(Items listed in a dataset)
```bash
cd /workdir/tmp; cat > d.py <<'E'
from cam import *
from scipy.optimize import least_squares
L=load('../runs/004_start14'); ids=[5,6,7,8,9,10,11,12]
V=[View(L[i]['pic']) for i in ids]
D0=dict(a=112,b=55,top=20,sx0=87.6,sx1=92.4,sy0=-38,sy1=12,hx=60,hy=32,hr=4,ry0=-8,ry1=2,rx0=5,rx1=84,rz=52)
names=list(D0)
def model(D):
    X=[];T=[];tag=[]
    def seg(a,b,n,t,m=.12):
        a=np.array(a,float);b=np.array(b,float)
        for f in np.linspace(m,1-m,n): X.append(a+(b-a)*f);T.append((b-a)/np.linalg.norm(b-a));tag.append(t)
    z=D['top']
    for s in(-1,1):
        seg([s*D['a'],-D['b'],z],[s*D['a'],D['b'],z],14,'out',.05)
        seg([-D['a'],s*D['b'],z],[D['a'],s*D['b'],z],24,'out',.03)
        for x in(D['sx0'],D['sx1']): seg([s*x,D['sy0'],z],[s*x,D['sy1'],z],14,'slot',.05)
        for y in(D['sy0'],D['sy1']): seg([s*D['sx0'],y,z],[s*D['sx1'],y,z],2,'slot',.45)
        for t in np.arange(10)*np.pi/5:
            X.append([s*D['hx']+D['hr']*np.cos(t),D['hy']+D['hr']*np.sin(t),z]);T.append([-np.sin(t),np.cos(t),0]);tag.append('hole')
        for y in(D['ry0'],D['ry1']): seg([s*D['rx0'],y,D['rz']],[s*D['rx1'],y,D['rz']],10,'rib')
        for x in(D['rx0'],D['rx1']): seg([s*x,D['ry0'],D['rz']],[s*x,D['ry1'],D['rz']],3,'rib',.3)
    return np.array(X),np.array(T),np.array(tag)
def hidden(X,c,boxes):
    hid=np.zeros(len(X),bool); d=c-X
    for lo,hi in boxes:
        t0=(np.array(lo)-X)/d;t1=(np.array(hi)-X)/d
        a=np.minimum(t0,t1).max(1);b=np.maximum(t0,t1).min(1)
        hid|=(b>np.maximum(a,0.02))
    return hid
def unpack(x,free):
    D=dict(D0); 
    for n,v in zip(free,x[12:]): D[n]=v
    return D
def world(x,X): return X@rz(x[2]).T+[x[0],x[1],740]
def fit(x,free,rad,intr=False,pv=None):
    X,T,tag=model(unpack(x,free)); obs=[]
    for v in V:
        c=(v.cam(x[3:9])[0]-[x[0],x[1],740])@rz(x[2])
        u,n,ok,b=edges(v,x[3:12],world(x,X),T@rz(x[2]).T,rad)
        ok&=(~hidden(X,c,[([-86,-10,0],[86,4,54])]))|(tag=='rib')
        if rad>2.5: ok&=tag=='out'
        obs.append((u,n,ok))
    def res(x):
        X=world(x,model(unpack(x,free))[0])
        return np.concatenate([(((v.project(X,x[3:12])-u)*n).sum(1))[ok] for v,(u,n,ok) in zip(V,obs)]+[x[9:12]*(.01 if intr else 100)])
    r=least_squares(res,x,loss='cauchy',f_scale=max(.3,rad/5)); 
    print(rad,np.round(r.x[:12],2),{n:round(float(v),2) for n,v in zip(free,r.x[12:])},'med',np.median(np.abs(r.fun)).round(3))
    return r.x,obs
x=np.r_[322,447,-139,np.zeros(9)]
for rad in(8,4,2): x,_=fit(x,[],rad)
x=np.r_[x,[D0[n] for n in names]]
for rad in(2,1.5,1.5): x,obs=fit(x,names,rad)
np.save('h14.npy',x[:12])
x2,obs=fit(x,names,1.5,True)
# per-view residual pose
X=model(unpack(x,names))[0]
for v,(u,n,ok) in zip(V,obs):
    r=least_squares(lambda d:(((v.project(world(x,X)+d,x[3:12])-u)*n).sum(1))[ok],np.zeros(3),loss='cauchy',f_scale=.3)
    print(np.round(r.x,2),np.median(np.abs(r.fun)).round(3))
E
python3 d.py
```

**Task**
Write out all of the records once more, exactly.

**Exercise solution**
```bash
cd /workdir/tmp; cat > d.py <<'E'
from cam import *
from scipy.optimize import least_squares
L=load('../runs/004_start14'); ids=[5,6,7,8,9,10,11,12]
V=[View(L[i]['pic']) for i in ids]
D0=dict(a=112,b=55,top=20,sx0=87.6,sx1=92.4,sy0=-38,sy1=12,hx=60,hy=32,hr=4,ry0=-8,ry1=2,rx0=5,rx1=84,rz=52)
names=list(D0)
def model(D):
    X=[];T=[];tag=[]
    def seg(a,b,n,t,m=.12):
        a=np.array(a,float);b=np.array(b,float)
        for f in np.linspace(m,1-m,n): X.append(a+(b-a)*f);T.append((b-a)/np.linalg.norm(b-a));tag.append(t)
    z=D['top']
    for s in(-1,1):
        seg([s*D['a'],-D['b'],z],[s*D['a'],D['b'],z],14,'out',.05)
        seg([-D['a'],s*D['b'],z],[D['a'],s*D['b'],z],24,'out',.03)
        for x in(D['sx0'],D['sx1']): seg([s*x,D['sy0'],z],[s*x,D['sy1'],z],14,'slot',.05)
        for y in(D['sy0'],D['sy1']): seg([s*D['sx0'],y,z],[s*D['sx1'],y,z],2,'slot',.45)
        for t in np.arange(10)*np.pi/5:
            X.append([s*D['hx']+D['hr']*np.cos(t),D['hy']+D['hr']*np.sin(t),z]);T.append([-np.sin(t),np.cos(t),0]);tag.append('hole')
        for y in(D['ry0'],D['ry1']): seg([s*D['rx0'],y,D['rz']],[s*D['rx1'],y,D['rz']],10,'rib')
        for x in(D['rx0'],D['rx1']): seg([s*x,D['ry0'],D['rz']],[s*x,D['ry1'],D['rz']],3,'rib',.3)
    return np.array(X),np.array(T),np.array(tag)
def hidden(X,c,boxes):
    hid=np.zeros(len(X),bool); d=c-X
    for lo,hi in boxes:
        t0=(np.array(lo)-X)/d;t1=(np.array(hi)-X)/d
        a=np.minimum(t0,t1).max(1);b=np.maximum(t0,t1).min(1)
        hid|=(b>np.maximum(a,0.02))
    return hid
def unpack(x,free):
    D=dict(D0); 
    for n,v in zip(free,x[12:]): D[n]=v
    return D
def world(x,X): return X@rz(x[2]).T+[x[0],x[1],740]
def fit(x,free,rad,intr=False,pv=None):
    X,T,tag=model(unpack(x,free)); obs=[]
    for v in V:
        c=(v.cam(x[3:9])[0]-[x[0],x[1],740])@rz(x[2])
        u,n,ok,b=edges(v,x[3:12],world(x,X),T@rz(x[2]).T,rad)
        ok&=(~hidden(X,c,[([-86,-10,0],[86,4,54])]))|(tag=='rib')
        if rad>2.5: ok&=tag=='out'
        obs.append((u,n,ok))
    def res(x):
        X=world(x,model(unpack(x,free))[0])
        return np.concatenate([(((v.project(X,x[3:12])-u)*n).sum(1))[ok] for v,(u,n,ok) in zip(V,obs)]+[x[9:12]*(.01 if intr else 100)])
    r=least_squares(res,x,loss='cauchy',f_scale=max(.3,rad/5)); 
    print(rad,np.round(r.x[:12],2),{n:round(float(v),2) for n,v in zip(free,r.x[12:])},'med',np.median(np.abs(r.fun)).round(3))
    return r.x,obs
x=np.r_[322,447,-139,np.zeros(9)]
for rad in(8,4,2): x,_=fit(x,[],rad)
x=np.r_[x,[D0[n] for n in names]]
for rad in(2,1.5,1.5): x,obs=fit(x,names,rad)
np.save('h14.npy',x[:12])
x2,obs=fit(x,names,1.5,True)
# per-view residual pose
X=model(unpack(x,names))[0]
for v,(u,n,ok) in zip(V,obs):
    r=least_squares(lambda d:(((v.project(world(x,X)+d,x[3:12])-u)*n).sum(1))[ok],np.zeros(3),loss='cauchy',f_scale=.3)
    print(np.round(r.x,2),np.median(np.abs(r.fun)).round(3))
E
python3 d.py
```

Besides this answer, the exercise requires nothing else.